Habitat: Asia and Australia; this species is a long-distance migrant that largely travels along the coast making few stopovers but utilizing different routes in the autumn and the spring. It breeds from late-May to late-June, departing the breeding grounds in July and arriving on the wintering grounds between August and October. The return migration to the breeding grounds takes place from March to April although juvenile non-breeders often remain in the tropical parts of the wintering range for the breeding season. The species forages in large flocks of one hundred to several thousand at favored sites on passage, but during the winter it typically forages in small groups. The species breeds on gravelly areas covered with lichen and patches of herbs, heather, Empetrum spp., Dryas spp. and Vaccinium spp., or alternatively on areas with a continuous layer of lichen and scattered stunted larch Larix spp. or dwarf pine Pinus pumila. It occurs on plateaus or gentle slopes with montane tundra in the subarctic at heights of 300-1,600 m. Non-breeding In its wintering range the species occurs in sheltered coastal habitats such as inlets, bays, harbors, estuaries and lagoons with large intertidal mud and sandflats, oceanic sandy beaches with nearby mudflats, sandy spits and islets, muddy shorelines with mangroves and occasionally exposed reefs or rock platforms. It roosts in refuges such as shallow water in sheltered sites, on coastal dunes or on saltflats amongst mangroves during high tides. On passage the species stages in estuaries and on intertidal mudflats.

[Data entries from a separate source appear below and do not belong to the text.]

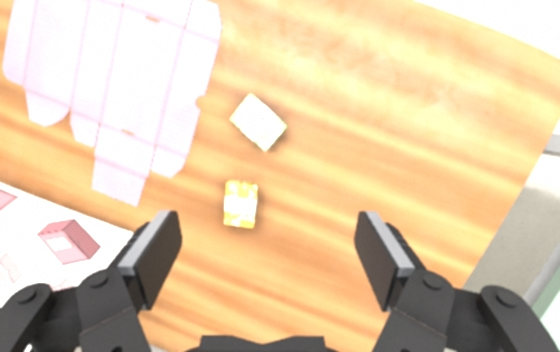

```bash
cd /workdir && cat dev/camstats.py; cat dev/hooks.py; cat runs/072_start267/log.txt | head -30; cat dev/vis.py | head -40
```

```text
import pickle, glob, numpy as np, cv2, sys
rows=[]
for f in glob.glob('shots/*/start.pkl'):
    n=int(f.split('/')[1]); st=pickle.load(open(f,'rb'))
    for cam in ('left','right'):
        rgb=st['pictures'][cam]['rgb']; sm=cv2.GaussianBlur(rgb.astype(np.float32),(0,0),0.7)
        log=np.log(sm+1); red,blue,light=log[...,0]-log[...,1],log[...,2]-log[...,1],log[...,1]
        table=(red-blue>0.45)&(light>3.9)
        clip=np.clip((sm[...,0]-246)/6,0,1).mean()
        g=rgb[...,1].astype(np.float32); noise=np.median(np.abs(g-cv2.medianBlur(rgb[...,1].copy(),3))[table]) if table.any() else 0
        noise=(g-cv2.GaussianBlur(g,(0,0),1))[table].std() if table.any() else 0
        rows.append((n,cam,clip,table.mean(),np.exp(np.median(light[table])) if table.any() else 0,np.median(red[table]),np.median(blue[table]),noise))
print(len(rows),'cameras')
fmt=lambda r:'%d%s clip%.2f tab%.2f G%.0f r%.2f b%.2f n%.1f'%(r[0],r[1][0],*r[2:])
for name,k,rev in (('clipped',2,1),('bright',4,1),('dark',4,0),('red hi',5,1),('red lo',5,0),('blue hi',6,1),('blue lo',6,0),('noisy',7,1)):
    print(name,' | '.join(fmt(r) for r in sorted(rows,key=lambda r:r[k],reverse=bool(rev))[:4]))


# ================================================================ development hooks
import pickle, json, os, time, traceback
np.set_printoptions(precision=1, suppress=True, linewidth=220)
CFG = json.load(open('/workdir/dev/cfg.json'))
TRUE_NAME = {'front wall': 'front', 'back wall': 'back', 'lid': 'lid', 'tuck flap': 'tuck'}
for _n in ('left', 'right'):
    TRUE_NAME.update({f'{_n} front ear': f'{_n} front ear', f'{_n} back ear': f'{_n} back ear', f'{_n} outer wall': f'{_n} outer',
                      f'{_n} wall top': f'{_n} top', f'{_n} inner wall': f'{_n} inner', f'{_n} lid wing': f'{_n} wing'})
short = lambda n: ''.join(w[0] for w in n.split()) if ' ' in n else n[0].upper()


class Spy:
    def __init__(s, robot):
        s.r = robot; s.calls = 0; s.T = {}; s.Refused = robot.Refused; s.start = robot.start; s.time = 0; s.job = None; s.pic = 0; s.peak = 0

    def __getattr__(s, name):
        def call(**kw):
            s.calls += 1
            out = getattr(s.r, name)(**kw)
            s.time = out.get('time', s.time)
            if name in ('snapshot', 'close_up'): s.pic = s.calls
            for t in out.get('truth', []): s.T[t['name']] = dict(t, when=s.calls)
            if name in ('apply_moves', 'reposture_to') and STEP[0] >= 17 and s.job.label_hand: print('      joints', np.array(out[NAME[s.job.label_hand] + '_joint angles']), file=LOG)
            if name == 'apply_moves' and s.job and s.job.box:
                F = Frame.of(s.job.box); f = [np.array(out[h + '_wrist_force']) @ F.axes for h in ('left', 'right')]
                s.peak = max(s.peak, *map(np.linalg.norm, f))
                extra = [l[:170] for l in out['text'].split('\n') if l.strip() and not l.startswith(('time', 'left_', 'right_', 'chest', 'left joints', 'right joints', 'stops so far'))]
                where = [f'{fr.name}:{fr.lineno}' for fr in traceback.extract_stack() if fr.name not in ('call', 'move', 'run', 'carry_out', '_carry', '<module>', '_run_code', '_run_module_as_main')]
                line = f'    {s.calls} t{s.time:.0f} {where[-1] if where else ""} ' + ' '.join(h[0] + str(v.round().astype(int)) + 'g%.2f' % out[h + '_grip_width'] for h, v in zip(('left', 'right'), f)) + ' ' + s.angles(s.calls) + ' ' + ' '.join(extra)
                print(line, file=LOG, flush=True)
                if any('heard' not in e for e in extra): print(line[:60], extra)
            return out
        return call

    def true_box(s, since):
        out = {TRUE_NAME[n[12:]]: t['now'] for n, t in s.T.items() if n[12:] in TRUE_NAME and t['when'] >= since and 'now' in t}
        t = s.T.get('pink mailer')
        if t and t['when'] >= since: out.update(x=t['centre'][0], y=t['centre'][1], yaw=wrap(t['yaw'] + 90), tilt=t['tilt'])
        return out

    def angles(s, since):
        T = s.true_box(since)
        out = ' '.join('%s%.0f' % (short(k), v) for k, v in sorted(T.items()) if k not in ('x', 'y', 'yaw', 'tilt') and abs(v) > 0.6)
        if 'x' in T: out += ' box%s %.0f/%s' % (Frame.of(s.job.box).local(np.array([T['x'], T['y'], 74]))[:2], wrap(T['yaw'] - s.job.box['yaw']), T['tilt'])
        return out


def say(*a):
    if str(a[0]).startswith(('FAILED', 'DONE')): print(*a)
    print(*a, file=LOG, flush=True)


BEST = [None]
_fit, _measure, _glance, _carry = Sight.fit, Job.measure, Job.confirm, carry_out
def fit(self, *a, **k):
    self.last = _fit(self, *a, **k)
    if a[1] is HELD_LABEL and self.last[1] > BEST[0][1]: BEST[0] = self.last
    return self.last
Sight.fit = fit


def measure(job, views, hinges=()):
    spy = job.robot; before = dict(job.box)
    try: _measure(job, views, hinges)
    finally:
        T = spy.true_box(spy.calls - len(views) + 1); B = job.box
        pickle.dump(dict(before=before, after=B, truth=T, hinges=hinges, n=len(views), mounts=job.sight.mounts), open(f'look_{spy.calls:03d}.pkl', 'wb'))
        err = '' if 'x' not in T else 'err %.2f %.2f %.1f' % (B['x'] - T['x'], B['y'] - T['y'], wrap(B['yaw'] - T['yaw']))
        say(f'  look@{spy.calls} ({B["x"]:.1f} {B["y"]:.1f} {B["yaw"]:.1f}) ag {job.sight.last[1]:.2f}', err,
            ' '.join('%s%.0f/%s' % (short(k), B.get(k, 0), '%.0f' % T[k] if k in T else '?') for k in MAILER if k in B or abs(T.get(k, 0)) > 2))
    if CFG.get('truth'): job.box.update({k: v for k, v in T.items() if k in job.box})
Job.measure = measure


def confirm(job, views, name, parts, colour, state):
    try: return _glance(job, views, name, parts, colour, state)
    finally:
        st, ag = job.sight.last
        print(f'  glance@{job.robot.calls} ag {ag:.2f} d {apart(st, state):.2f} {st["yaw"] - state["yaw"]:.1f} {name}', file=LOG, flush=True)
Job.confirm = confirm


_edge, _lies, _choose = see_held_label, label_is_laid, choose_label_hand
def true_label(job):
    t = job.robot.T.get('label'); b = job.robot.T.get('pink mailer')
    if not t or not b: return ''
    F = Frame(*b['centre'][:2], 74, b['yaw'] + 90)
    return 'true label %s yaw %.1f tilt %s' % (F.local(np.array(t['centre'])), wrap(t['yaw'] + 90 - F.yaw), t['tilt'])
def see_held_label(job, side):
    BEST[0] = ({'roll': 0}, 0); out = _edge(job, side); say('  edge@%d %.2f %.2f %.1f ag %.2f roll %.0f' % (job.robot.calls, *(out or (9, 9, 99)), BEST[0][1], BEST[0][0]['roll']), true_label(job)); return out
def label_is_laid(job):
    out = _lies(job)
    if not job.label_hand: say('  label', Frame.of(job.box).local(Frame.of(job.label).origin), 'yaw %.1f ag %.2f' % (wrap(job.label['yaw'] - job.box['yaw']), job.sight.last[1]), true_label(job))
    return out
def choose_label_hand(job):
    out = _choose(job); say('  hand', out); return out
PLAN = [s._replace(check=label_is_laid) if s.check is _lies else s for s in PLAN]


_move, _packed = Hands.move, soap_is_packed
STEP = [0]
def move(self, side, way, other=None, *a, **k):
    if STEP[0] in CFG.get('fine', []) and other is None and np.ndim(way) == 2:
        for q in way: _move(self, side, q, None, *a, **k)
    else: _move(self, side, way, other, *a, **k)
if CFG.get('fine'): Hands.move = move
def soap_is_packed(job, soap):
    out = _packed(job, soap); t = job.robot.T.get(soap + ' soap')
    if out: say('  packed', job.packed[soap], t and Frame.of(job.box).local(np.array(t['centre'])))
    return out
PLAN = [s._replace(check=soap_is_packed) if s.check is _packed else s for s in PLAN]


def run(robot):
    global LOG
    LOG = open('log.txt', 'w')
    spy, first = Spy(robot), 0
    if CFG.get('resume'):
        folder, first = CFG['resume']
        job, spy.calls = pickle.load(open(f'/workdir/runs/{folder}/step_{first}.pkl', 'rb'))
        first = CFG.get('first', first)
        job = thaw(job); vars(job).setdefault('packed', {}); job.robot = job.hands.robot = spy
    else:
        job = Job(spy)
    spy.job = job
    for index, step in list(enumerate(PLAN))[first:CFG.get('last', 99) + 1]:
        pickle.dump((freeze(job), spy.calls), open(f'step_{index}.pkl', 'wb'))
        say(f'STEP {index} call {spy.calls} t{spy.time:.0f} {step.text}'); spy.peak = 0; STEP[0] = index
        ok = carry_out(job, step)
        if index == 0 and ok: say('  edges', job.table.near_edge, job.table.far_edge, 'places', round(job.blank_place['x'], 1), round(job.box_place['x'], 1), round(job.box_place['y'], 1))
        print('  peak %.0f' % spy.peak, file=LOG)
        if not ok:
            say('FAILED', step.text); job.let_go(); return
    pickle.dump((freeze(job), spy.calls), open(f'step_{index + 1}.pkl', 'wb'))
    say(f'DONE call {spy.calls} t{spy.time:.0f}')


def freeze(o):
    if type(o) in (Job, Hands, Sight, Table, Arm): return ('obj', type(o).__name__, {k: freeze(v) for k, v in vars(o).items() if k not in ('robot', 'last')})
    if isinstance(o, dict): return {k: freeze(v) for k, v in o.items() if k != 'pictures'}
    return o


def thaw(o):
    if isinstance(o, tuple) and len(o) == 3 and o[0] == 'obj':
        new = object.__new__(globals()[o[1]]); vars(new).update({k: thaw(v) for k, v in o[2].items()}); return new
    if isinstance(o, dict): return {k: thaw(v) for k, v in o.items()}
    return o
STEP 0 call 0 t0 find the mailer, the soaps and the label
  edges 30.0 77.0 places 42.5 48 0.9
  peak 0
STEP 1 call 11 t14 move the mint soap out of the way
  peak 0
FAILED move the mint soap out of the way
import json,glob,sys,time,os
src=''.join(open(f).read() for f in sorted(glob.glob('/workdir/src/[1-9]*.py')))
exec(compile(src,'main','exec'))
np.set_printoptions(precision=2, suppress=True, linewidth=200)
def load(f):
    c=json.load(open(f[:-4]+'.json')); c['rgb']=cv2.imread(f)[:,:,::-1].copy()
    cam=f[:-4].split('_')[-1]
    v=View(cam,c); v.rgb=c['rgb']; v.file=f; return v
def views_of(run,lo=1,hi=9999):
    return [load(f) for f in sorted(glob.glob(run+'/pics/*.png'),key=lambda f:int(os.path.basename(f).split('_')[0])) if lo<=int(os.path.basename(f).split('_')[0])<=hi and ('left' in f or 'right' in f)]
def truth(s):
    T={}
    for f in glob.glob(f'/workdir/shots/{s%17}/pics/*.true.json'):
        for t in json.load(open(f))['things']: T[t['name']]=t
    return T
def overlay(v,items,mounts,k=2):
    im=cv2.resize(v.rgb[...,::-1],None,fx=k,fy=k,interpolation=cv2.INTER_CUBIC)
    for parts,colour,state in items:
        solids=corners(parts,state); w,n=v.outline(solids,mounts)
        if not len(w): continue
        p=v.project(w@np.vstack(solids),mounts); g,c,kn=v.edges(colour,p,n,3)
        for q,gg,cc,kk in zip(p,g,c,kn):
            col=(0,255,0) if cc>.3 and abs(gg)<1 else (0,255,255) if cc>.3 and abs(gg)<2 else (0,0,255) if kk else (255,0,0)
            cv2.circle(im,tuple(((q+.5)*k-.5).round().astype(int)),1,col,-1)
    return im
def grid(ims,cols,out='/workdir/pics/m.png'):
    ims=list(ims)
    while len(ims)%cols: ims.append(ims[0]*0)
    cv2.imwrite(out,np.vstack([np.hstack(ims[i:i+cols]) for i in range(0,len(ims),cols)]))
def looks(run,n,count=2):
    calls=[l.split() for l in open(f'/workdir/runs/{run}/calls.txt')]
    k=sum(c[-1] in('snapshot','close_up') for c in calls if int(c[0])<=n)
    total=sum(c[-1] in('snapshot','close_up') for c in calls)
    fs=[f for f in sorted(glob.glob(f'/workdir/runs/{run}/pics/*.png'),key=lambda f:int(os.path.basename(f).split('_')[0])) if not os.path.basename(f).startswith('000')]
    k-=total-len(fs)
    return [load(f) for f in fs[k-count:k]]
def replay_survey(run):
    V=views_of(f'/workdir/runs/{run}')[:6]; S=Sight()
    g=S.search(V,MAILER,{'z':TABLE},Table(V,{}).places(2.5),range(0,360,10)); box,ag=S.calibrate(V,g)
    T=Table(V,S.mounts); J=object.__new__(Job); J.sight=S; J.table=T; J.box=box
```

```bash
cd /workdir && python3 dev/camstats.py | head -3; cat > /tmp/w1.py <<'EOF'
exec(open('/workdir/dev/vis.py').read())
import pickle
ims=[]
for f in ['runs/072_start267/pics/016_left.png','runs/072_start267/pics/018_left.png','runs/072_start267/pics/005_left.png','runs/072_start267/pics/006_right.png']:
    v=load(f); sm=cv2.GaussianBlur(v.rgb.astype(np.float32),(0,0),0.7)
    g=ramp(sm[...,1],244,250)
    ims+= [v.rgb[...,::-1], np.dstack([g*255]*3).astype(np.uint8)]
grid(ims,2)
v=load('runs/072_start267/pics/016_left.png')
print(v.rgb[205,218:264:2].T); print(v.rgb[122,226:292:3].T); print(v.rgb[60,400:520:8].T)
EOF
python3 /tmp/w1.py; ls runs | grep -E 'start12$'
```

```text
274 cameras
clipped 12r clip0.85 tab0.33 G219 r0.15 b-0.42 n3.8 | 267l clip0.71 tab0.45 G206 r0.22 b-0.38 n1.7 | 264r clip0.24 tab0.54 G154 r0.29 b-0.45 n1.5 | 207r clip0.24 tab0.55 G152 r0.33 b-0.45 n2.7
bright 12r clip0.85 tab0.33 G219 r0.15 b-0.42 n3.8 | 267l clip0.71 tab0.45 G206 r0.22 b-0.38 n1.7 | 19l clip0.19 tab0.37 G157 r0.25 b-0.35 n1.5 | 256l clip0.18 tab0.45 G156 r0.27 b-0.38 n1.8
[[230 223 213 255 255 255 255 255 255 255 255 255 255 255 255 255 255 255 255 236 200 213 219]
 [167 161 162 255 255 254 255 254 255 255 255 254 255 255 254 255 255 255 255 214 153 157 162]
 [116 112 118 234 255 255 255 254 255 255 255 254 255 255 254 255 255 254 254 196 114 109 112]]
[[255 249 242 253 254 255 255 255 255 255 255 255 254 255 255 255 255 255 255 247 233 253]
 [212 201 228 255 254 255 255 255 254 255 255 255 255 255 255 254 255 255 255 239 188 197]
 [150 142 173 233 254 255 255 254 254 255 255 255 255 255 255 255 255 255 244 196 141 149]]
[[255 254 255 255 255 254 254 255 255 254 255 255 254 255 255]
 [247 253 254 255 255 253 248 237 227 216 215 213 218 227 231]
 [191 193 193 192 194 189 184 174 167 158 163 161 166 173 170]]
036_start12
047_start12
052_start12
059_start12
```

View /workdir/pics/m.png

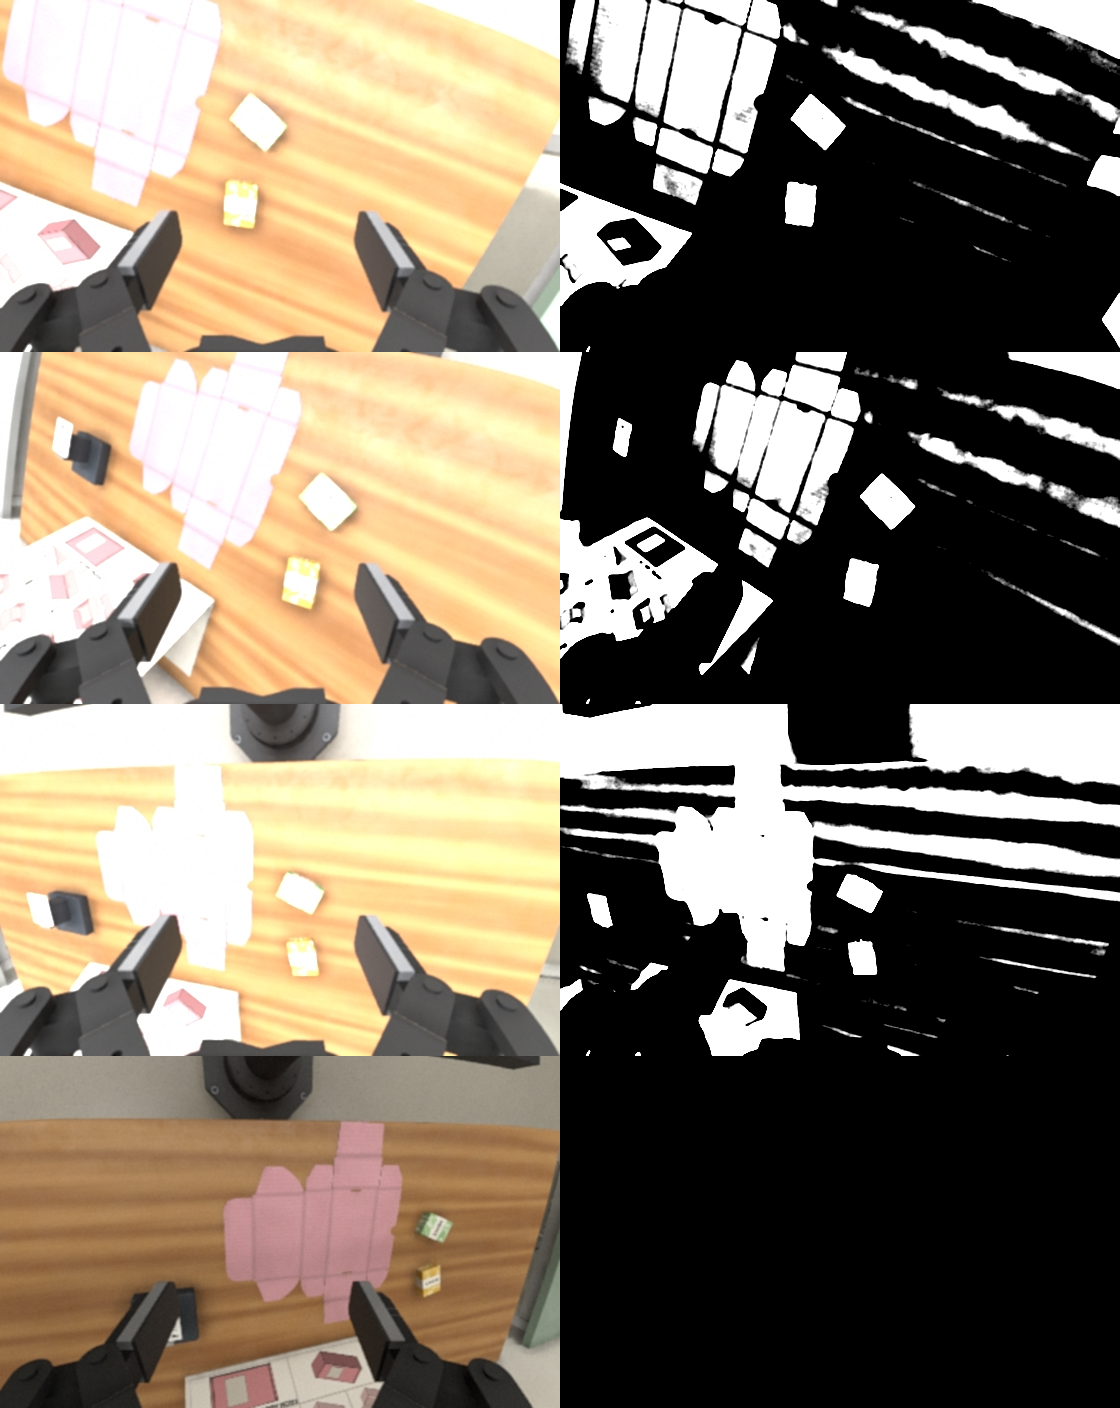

Status: Least Concern. Global population: 380,000 - 390,000. While this species is not officially “threatened” there are threats… In the Chinese, North Korean and South Korean regions of the Yellow Sea (a major stopover area) the species is threatened by the degradation and loss of wetland habitats through environmental pollution (e.g. oil contamination of intertidal mudflats), reduced river flows and human disturbance (e.g. from off-road vehicles, tourists and hunters).

Great Knot are listed as threatened on the Victorian Flora and Fauna Guarantee Act (1988) and endangered on the 2007 advisory list of threatened vertebrate fauna in Victoria, in Australia.

Diet: Diet depends on the breeding cycle. Breeding adults diet consists predominantly of plant material such as berries (Empetrum nigrum) and pine kernels of dwarf pines (Pinus pumilla). Small chicks feed exclusively on insects and spiders. Non-breeding Knots during the winter and on passage the species takes bivalves up to 36 mm long from intertidal mudflats as well as gastropods, crustaceans (such as crabs and shrimps), annelid worms and echinoderms (such as sea cucumbers) These birds forage on mudflats and beaches, probing or picking up food by sight.

Nesting: Nests may be an open depression in moss, but very few nests have been found

Cool Facts: It is the largest of the calidrid species.